Data Security and Privacy Considerations in KYC Outsourcing

Businesses around the world must adopt the highest security standards possible to protect themselves, their collaborators, partners, and customers. The Know Your Customer (KYC) process involves verifying customers' identities to prevent fraud, money laundering, and other financial crimes, which is essential to financial acceptance. Many financial institutions are turning to KYC outsourcing to streamline and improve the efficiency of these processes. However, as data security and privacy become more important, examining the integrity of sensitive customer data in greater depth is critical.

Belal Mahmoud

KYC Product Consultant

What is KYC Outsourcing?

KYC outsourcing is the practice of contracting out Know Your Customer (KYC) and anti-money laundering (AML) procedures to third-party service providers. This includes services like document identification and verification, blacklisting, and risk assessment. Companies can gain access to professional services, increase safety, save money, and work more efficiently by outsourcing these services. However, there are potential pitfalls, such as data loss and reliance on third-party vendors, which necessitate careful vendor selection and management to ensure data protection and processing. 48% of organizations report difficulty tracking third-party compliance and a complete list of all third parties with network access.

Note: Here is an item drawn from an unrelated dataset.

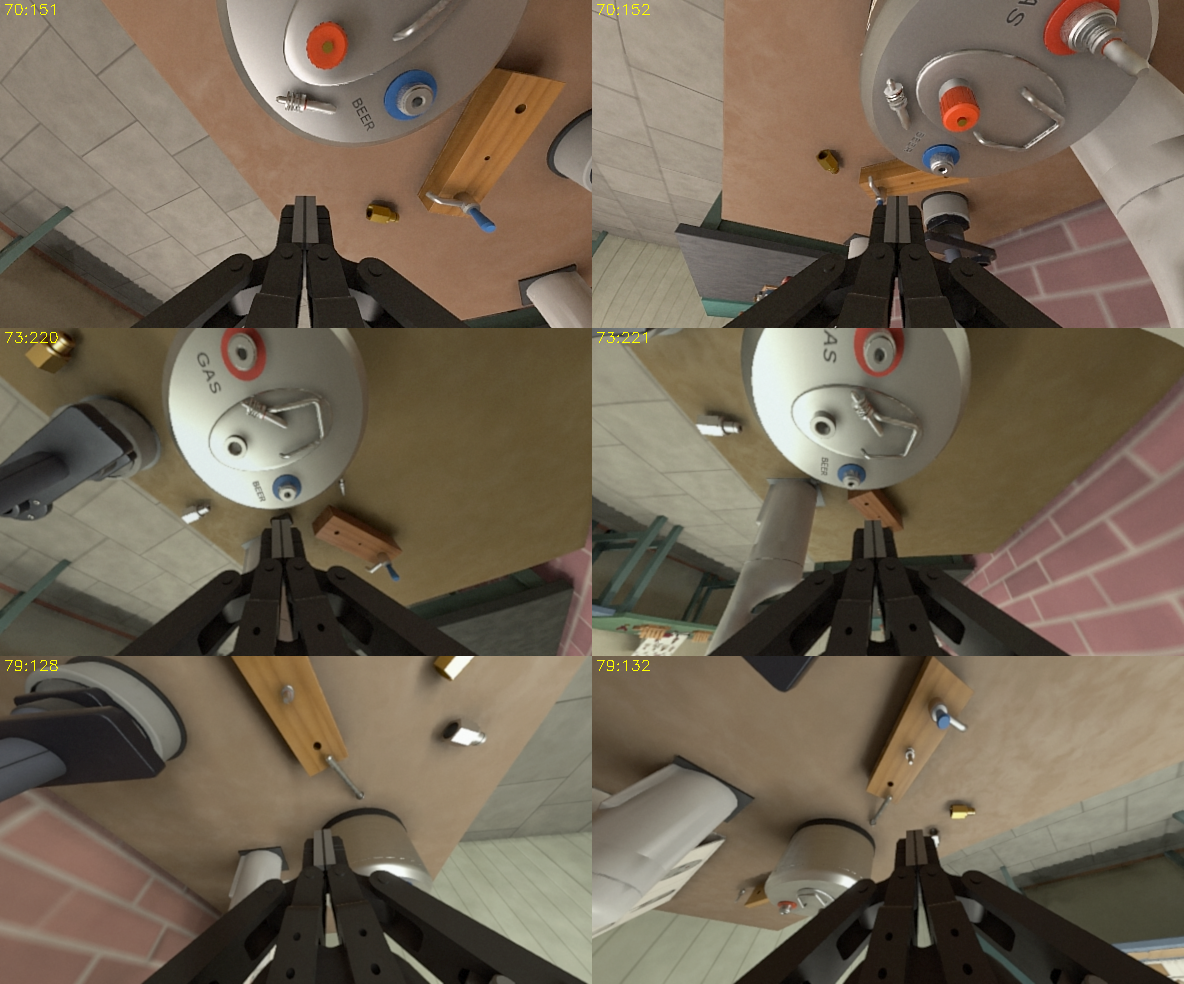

The Changing Landscape of Customer Security

Businesses face several challenges as customer security expectations continue to evolve. Nonetheless, it is precisely these challenges that are driving the transformation of compliance and fraud prevention. There are growing concerns about data confidentiality and privacy. As a result, businesses are emphasizing KYC customer service outsourcing. Companies have made significant investments in advanced technology and highly skilled professionals as a result of the increase in fraud activity. These investments are aimed at detecting and preventing fraudulent activities, as well as ensuring the business’s integrity.

A significant increase in data breaches was seen in the second quarter of 2023 when there were 2.6 times as many as in the quarter before. This quarter saw a 156% increase in breached accounts, totaling a staggering 110.8 million compromised accounts. To put this in context, this equates to an alarming rate of 855 accounts being leaked every minute. According to the Office for Civil Rights of the US government, healthcare organizations reported 145 data breaches in the first quarter of 2023,

An unsettling trend emerged this quarter across multiple countries. Notably, leaked accounts were most common in the United States, Russia, Spain, France, and Turkey. Except for Turkey, these same countries were also among the top five most breached nations in the previous quarter.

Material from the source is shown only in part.